The core DA strategy is based on the assumption that what was achieved in Cape Town can be replicated elsewhere. But this is a fallacy. Regardless of the cynical attempts to rebrand under Mmusi Maimane, the DA is still overwhelmingly seen by black Africans as “the white party”. And the Cape is ethnically and culturally very different.

A majority of the Coloured population voted the National Party in 1994, out of fear of black domination and because they are culturally closer to the West than to Africa; with a significant minority, looking forward to the end of white domination, voting for the ANC. In 1999 a majority of the Coloured population again voted for either the New National Party or the Democratic Party.

In 2000 the DA and NNP merged to form the Democratic Alliance and in the municipal elections of that year the newly formed DA won a majority of the vote in Cape Town. After the NNP broke away from the DA, and floor crossing legislation enabled the ANC to take control over both province and city, the DA’s coloured support dwindled, with the ANC winning 44% of the vote in Cape Town to the DA’s 28% in the 2004 provincial elections.

After showing themselves to be worse trustees of the Coloured community than anybody expected, the ANC were narrowly rejected in Cape Town in favour of the DA, which was able to cobble together a majority coalition. Subsequently the DA consolidated the Coloured vote behind it in Cape Town and to a lesser extent in the Western Cape.

But this model will not be repeated outside of the Western Cape, because the Cape is different, and ethnicity matters. The future is more likely going to follow what happened in Nelson Mandela Bay. Even with the largest share of the vote (46% to the ANC’s 40%), the DA still saw their efforts to rescue the city foiled.

Threatened by accountability and the end of the gravy train, the Charterists engaged in a sustained campaign of looting and sabotage, the greedy and corrupt coalition partners betrayed the DA, and the city fell again to those who robbed it bare to begin with. All the gains in service delivery were lost, and the DA sunk to 39% - parity with the ANC. Party leaders like Athol Trollip defected to other parties.

The DA is getting weaker

And whereas there was only one real alternative to the ANC in the Western Cape 15 years ago, today the nation has the EFF. The ANC can always turn to the EFF if they don’t like the DA’s deal.
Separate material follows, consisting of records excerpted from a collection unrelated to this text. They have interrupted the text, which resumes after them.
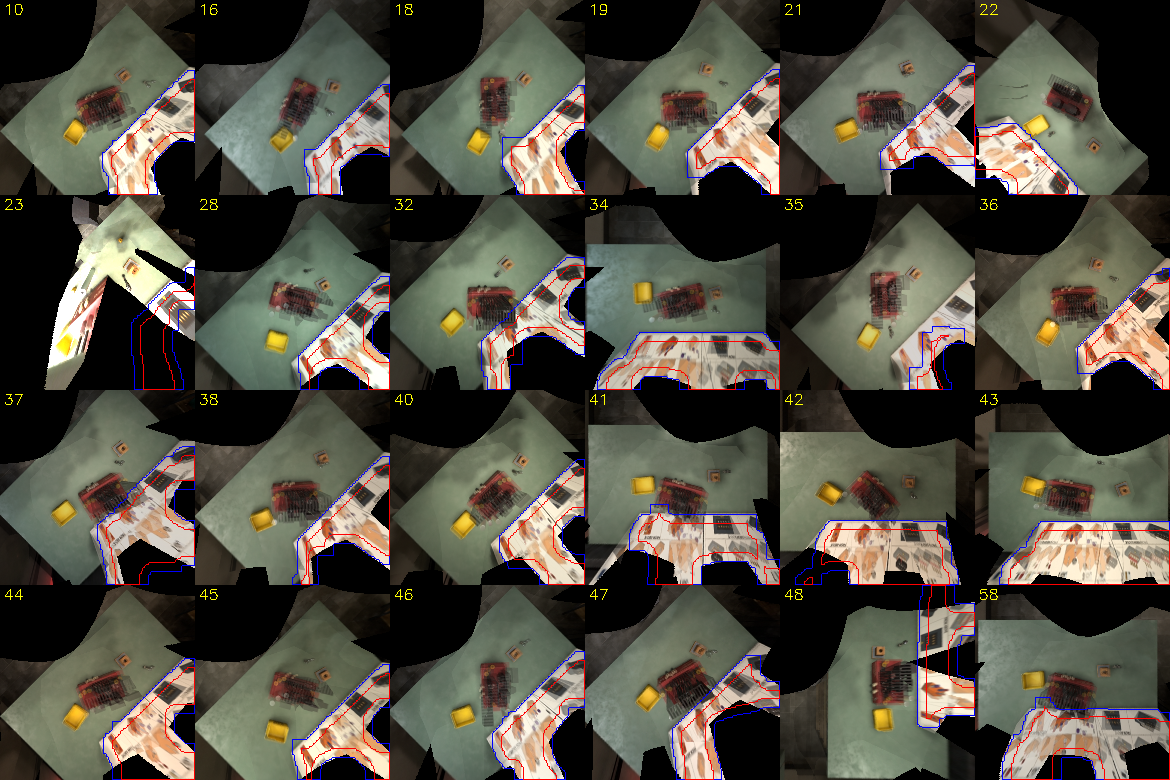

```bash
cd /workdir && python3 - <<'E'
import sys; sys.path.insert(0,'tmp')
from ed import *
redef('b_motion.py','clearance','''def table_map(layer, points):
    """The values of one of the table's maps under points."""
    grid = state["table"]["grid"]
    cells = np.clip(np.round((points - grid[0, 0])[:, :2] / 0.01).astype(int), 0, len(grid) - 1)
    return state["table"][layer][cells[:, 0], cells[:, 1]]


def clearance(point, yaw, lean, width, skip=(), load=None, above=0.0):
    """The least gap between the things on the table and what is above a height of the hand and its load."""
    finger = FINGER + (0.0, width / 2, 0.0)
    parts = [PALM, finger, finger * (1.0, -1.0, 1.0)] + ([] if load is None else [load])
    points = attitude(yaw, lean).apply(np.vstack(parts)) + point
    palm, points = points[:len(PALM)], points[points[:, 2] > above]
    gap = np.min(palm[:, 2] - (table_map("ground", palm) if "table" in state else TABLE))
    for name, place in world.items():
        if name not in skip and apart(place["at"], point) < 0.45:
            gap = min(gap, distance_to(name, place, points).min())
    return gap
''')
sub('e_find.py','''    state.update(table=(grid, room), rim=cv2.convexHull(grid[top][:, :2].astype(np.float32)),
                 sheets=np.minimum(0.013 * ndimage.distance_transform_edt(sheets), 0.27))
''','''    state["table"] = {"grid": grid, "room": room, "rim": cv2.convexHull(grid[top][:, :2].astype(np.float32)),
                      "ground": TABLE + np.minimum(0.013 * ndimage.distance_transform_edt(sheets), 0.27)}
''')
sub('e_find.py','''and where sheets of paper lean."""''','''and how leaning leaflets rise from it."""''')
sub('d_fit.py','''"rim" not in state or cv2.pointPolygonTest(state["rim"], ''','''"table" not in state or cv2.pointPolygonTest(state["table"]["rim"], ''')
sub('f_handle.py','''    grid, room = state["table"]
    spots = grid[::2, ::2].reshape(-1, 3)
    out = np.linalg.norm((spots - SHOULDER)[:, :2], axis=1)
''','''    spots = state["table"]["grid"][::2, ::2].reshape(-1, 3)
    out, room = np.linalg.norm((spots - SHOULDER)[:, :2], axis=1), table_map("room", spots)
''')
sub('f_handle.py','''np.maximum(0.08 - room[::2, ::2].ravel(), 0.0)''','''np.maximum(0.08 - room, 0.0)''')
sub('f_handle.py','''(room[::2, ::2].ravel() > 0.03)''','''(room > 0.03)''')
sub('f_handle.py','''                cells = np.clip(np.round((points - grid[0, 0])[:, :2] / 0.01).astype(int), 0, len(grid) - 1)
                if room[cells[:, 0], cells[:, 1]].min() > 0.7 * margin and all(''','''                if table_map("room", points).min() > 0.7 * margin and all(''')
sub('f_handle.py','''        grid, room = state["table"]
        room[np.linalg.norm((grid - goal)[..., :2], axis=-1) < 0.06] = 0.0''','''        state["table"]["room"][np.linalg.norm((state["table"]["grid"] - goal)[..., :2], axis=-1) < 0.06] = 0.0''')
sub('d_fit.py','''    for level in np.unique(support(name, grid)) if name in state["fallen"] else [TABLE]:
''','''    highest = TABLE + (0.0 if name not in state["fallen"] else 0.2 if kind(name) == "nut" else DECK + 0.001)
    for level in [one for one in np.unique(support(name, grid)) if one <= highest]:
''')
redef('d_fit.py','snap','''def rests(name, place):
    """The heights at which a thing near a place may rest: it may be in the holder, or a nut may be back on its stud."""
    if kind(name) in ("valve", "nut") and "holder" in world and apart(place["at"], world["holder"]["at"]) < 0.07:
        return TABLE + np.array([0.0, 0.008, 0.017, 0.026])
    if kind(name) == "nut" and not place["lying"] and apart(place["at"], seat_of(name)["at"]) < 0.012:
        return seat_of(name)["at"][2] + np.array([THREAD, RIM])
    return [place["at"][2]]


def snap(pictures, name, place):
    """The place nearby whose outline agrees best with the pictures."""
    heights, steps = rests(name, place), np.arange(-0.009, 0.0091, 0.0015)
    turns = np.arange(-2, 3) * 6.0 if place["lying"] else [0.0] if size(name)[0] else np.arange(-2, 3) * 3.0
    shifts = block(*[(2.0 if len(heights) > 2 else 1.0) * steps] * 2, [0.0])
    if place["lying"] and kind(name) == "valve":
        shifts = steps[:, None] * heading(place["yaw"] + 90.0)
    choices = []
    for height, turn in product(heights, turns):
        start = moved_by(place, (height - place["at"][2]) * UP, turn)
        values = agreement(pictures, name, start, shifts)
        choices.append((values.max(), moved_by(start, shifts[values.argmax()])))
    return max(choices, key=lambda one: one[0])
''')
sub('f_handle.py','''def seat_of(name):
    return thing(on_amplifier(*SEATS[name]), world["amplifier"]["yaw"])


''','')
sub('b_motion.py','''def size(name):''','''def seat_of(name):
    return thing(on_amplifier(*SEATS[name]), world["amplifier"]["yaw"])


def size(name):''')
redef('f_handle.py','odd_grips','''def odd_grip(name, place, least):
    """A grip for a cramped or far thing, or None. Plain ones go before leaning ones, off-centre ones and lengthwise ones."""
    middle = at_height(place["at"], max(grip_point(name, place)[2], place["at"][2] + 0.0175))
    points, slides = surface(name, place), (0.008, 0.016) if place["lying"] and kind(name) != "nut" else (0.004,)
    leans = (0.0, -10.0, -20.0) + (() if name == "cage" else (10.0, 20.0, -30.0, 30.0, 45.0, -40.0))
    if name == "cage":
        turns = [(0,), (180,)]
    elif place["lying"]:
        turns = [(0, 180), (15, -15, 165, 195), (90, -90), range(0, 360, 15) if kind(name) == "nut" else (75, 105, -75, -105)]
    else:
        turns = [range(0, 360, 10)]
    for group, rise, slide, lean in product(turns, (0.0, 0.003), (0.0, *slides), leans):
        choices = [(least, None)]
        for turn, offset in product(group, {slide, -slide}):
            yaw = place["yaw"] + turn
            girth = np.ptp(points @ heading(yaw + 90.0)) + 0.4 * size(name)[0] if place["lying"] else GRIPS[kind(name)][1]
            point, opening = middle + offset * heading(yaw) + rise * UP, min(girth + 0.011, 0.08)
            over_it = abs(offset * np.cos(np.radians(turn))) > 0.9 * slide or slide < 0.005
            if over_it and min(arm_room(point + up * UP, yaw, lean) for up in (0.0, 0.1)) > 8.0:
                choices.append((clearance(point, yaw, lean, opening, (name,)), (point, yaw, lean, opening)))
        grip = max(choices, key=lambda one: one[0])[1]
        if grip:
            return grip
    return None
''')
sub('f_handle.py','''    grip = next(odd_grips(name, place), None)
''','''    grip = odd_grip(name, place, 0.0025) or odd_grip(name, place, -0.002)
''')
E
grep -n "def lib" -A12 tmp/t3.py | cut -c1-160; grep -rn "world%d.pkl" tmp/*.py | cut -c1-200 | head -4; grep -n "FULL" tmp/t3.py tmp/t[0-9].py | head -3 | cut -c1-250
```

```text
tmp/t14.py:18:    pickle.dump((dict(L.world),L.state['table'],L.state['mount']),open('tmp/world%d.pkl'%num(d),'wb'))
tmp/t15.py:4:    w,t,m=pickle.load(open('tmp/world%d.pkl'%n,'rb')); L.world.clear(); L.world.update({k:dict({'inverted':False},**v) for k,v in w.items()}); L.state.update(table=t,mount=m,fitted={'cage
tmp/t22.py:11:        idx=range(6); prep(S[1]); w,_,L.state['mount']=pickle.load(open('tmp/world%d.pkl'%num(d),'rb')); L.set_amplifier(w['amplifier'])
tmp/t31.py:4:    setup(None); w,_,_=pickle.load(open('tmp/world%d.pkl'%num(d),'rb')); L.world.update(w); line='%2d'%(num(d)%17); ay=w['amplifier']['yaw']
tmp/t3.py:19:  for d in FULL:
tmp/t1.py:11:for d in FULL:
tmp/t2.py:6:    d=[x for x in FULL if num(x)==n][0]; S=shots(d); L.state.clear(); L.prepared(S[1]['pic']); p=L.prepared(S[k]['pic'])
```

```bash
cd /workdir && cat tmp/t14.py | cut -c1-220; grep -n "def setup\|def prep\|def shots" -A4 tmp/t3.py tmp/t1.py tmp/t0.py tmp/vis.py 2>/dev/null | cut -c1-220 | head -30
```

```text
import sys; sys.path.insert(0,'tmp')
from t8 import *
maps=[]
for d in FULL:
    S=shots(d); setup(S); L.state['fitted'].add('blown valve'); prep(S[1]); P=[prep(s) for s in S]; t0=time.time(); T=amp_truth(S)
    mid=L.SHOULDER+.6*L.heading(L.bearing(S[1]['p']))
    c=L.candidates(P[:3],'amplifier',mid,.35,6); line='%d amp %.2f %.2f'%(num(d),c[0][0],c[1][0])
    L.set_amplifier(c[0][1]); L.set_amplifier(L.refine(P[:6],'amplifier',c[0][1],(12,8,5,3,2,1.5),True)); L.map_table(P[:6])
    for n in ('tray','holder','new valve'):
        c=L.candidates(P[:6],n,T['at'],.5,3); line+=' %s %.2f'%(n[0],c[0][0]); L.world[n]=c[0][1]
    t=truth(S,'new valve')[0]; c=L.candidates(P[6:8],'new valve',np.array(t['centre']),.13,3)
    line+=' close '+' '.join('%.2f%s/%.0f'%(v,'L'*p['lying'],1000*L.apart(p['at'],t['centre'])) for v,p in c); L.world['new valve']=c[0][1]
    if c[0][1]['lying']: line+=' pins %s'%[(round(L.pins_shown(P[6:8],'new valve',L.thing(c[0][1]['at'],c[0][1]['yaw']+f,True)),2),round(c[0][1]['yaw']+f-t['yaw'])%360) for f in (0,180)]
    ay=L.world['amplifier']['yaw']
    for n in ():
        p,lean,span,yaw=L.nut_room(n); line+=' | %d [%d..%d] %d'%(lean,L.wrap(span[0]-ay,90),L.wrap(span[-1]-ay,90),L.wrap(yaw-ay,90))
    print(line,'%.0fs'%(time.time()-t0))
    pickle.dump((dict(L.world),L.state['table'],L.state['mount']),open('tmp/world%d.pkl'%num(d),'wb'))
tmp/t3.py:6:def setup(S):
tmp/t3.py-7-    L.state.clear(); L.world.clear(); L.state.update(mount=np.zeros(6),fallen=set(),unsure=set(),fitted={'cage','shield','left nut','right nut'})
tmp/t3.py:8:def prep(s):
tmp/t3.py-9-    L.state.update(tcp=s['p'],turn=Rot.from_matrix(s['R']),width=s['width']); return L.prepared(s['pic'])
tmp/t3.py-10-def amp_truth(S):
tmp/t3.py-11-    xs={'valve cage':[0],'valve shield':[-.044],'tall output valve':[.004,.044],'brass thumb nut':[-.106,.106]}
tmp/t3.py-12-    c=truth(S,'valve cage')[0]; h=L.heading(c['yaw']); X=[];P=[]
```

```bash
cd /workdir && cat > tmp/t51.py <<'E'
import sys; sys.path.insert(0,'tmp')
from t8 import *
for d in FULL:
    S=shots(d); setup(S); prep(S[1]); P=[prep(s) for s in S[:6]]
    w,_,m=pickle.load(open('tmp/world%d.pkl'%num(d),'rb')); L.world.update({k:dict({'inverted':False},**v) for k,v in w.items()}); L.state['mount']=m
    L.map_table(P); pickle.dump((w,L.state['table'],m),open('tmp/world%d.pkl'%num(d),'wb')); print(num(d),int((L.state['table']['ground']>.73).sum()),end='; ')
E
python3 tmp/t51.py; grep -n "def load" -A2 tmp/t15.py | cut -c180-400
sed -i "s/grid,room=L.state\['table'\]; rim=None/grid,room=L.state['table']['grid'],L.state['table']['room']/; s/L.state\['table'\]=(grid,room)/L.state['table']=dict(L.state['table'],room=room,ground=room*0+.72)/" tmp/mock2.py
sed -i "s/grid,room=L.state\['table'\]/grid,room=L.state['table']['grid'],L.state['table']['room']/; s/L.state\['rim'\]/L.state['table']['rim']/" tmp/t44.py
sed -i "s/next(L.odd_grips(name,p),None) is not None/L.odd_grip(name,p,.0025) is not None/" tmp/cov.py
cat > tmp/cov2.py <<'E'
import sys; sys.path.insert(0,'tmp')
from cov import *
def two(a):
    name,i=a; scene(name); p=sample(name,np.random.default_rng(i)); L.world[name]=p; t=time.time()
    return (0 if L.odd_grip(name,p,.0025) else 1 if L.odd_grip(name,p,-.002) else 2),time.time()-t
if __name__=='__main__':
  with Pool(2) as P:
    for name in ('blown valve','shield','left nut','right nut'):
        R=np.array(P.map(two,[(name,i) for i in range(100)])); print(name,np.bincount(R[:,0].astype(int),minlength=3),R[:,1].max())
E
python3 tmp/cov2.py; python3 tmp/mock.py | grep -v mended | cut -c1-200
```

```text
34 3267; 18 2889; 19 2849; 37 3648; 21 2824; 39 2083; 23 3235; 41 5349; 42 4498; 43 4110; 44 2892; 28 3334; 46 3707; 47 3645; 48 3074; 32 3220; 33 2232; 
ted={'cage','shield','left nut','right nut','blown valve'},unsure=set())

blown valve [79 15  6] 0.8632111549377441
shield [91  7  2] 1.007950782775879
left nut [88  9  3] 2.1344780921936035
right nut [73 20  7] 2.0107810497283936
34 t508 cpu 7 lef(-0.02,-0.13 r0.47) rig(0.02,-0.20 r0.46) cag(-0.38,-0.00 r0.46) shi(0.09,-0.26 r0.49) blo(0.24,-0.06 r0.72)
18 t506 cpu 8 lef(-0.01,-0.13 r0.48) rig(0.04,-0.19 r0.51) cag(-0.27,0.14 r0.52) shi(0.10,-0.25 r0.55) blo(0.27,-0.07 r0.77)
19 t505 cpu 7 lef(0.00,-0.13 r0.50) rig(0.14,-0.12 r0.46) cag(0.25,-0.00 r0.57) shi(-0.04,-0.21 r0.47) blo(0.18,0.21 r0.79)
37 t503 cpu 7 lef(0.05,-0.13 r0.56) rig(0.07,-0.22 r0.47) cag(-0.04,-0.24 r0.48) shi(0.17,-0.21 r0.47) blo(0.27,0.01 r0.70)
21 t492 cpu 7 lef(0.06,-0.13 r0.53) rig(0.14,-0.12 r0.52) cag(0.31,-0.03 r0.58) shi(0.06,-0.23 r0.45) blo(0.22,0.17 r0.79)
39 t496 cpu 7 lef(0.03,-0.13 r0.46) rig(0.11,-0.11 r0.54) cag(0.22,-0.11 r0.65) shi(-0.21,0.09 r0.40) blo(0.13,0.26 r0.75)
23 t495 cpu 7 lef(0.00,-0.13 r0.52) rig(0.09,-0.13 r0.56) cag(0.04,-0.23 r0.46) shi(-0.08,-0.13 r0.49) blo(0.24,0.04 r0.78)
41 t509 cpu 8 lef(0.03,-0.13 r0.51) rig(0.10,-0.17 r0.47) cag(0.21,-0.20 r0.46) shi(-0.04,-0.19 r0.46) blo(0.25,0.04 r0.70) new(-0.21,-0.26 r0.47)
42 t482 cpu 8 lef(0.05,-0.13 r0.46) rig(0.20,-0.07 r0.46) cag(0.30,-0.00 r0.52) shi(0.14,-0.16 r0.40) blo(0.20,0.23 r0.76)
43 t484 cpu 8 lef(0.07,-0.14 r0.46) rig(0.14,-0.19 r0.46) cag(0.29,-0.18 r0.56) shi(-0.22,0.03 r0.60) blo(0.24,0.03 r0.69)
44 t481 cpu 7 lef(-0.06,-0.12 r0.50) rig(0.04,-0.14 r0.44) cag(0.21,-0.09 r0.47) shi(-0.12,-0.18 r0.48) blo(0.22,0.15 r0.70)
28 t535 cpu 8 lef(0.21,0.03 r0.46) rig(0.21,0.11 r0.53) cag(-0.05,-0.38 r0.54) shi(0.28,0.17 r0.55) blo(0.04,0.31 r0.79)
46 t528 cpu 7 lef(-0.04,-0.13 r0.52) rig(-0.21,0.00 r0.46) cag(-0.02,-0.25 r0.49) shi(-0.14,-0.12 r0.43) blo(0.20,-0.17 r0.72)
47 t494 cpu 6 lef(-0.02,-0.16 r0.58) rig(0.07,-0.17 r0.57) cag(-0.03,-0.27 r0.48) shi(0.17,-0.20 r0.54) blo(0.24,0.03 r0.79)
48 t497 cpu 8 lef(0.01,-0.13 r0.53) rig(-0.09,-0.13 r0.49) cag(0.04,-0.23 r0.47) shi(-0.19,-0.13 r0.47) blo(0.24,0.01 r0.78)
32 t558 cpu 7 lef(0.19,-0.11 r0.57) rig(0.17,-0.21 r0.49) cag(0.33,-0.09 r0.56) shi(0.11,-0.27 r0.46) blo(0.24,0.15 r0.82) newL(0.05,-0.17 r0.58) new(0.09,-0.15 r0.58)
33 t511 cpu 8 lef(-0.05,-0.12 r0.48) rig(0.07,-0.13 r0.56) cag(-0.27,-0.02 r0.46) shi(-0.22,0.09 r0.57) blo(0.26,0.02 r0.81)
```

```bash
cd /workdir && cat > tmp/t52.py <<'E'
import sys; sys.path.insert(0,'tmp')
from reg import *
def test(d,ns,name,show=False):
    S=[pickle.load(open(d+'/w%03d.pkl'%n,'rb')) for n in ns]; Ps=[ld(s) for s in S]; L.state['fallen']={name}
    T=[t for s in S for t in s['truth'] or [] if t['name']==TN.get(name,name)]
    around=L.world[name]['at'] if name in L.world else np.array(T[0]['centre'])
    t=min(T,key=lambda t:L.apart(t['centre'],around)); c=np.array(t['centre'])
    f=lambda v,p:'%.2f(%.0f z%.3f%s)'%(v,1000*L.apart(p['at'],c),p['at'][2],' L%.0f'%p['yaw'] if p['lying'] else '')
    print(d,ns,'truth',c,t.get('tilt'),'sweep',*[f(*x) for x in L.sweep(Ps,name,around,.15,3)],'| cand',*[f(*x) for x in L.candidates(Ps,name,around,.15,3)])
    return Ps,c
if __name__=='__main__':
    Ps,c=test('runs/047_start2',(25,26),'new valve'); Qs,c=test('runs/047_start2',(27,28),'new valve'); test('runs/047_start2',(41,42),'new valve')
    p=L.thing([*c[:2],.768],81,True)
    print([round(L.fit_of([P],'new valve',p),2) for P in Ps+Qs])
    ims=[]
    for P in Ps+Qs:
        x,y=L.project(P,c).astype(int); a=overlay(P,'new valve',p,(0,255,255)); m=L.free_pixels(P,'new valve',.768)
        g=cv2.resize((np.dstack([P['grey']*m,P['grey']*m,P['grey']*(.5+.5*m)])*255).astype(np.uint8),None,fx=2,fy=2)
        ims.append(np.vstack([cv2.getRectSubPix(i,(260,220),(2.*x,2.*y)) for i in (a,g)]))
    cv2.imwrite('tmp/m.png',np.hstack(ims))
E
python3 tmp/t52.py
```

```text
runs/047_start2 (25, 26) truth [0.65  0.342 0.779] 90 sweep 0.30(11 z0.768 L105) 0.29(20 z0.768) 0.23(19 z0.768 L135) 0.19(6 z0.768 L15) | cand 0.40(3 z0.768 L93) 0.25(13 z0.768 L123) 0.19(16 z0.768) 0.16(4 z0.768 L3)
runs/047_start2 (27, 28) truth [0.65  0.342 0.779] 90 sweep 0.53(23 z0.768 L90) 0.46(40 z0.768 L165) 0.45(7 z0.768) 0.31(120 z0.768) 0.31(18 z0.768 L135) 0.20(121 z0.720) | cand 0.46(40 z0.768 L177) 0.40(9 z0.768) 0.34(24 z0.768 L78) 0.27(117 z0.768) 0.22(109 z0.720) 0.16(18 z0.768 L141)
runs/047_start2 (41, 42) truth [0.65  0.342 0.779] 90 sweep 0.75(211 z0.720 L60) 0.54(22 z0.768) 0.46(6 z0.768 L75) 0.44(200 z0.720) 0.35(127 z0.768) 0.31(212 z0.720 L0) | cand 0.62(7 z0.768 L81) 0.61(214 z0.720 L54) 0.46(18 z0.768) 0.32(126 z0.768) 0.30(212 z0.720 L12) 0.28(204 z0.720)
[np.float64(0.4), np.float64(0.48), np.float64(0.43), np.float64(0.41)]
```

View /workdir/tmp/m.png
And the DA’s vote share is declining. 22% is a hard national support ceiling, and they are down to 53% in the Cape, already losing districts to tiny local parties.

The governance quality of the Cape deteriorates as the DA gets comfortable. Corruption scandals are being seized upon by even ANC puppet organisations like De Lille’s GOOD party. Street lights are going out in Paarl, and there are potholes in Wellington. Billions in debt are becoming unpayable, while open-ended local contracts are being made permanent. DA candidates are even starting to be assassinated due to internal competition.

To even dream of getting close to this project, the DA need two things - a radically different vision, and hard support from outside the party system, including massive enough funds to prevent David Mabuza from winning the upcoming ANC leadership contest. They think they have them both - the vision, and the support - when in fact they have neither.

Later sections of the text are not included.